The PATH (Patientsʼ Tumour Bank of Hope) foundation was formed in 2002. To date there is cooperation with seven hospitals that deposit samples from breast cancer patients in the PATH biobank after informed consent. The sample collection includes specimens of blood, tumour tissue, and normal tissue from the vicinity of the tumour. Clinical, anamnestic and therapeutic data are stored in the data base. About two years after diagnosis, information about compliance with the therapy, the disease course and survival is collected by an in part telephone and in part written interview.

The PATH collective

In Germany the average age of patients at diagnosis of breast cancer is about 65 years [1]. The PATH patients are on average about 5 years younger and thus rather more comparable with the women who had taken part in the two oncological health-care research studies performed in Germany (OVIS study: mean age at diagnosis: 59 years [14]; VERDI study: mean age at diagnosis: 57 years [15]).
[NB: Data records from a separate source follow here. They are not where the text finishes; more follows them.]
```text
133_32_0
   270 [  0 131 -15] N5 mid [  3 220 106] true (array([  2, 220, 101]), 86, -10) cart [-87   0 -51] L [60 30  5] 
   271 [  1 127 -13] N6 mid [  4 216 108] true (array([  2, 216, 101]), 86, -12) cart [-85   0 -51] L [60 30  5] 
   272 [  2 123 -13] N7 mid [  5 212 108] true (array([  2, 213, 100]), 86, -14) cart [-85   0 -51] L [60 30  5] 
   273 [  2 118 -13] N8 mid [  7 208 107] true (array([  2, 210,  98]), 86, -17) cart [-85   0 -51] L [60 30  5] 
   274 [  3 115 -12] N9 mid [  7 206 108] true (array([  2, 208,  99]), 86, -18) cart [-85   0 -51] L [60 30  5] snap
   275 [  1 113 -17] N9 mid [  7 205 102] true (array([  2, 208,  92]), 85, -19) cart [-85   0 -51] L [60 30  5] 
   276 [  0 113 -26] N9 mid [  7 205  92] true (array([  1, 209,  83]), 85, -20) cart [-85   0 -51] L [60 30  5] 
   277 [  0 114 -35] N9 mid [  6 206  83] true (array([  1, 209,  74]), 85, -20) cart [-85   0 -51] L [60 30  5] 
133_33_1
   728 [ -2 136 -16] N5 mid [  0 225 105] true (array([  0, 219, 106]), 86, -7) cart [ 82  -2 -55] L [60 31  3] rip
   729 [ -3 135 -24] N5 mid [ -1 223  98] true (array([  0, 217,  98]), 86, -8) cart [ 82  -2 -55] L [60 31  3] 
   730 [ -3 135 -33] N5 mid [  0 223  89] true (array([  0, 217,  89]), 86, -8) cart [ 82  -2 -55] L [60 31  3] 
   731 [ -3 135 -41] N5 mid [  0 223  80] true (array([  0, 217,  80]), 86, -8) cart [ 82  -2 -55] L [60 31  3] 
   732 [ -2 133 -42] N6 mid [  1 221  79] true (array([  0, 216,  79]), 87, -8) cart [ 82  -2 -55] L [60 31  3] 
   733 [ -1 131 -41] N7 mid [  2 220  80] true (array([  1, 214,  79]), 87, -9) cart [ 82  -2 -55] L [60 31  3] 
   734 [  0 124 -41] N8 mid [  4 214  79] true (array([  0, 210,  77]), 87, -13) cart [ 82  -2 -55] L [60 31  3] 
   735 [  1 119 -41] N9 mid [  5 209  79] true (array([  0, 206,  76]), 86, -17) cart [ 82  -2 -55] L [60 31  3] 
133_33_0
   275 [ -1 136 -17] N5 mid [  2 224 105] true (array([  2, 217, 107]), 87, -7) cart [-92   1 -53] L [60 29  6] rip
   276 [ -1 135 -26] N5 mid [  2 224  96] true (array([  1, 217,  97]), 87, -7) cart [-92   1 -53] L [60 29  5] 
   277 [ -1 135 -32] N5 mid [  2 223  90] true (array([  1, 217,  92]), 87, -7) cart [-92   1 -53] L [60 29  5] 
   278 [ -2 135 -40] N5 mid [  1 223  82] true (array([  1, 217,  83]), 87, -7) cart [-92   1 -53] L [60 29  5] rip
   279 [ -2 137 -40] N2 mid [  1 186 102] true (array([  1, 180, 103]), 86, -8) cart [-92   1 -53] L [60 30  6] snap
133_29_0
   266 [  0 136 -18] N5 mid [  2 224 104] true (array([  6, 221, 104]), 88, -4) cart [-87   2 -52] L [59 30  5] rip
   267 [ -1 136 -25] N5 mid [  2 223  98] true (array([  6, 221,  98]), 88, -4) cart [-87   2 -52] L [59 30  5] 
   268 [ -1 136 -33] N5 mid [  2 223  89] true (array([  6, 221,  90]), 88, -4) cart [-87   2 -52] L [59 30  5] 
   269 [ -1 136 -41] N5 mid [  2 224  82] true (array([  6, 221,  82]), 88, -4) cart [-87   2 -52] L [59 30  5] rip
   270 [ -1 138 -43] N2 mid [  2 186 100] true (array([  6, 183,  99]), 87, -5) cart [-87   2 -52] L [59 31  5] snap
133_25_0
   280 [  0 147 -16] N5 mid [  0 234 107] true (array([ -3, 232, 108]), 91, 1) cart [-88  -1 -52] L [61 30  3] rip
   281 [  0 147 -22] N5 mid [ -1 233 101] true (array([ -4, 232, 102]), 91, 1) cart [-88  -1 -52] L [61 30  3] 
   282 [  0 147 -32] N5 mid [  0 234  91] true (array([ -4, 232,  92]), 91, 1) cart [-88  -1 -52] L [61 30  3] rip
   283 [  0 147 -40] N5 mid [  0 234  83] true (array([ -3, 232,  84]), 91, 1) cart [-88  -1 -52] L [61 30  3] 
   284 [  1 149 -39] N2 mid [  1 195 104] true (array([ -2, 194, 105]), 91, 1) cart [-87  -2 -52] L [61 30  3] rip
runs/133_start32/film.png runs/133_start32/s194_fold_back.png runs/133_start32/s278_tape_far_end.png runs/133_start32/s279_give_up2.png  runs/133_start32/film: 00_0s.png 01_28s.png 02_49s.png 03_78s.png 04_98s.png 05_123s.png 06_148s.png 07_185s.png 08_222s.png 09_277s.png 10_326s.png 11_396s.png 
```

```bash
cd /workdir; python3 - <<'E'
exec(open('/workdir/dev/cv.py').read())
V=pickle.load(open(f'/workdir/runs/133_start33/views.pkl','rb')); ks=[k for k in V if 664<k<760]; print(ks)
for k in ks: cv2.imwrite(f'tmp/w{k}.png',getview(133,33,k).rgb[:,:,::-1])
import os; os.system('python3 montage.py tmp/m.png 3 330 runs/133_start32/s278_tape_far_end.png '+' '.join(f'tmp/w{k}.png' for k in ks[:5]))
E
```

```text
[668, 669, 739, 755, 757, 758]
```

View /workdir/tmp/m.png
About 65 % of the PATH patients were in tumour stage T1 and a further 30 % in tumour stage T2. Thus, the tumour stage distribution is by far more favourable than that of all afflicted women in Germany [1] or, respectively, slightly more favourable than that of all women included in the OVIS study [14] and of the women of the WBC cooperating hospitals [10]. The proportion of women with distant metastases was only slightly higher than that of the VERDI study in Saarland (1.6 %) [15]. It could be shown that there was rather a tendency for younger women and those with more favourable tumour stages to be willing to participate in research projects and that such patients could be more frequently recruited for such trials [16], [17], [18], [19]. This also appears to be true for the PATH biobank. When all women who have to date been enrolled in PATH are compared with those with completed follow-up interviews, no further selection process can be observed. The response rate achieved here of 76 % (or, respectively, 79 %) in the follow-up interview is somewhat lower than those of other oncological health-care research studies [15], [20], [21], [22], but can be considered as sufficient against the background of the similarities between all patients and those with completed follow-ups.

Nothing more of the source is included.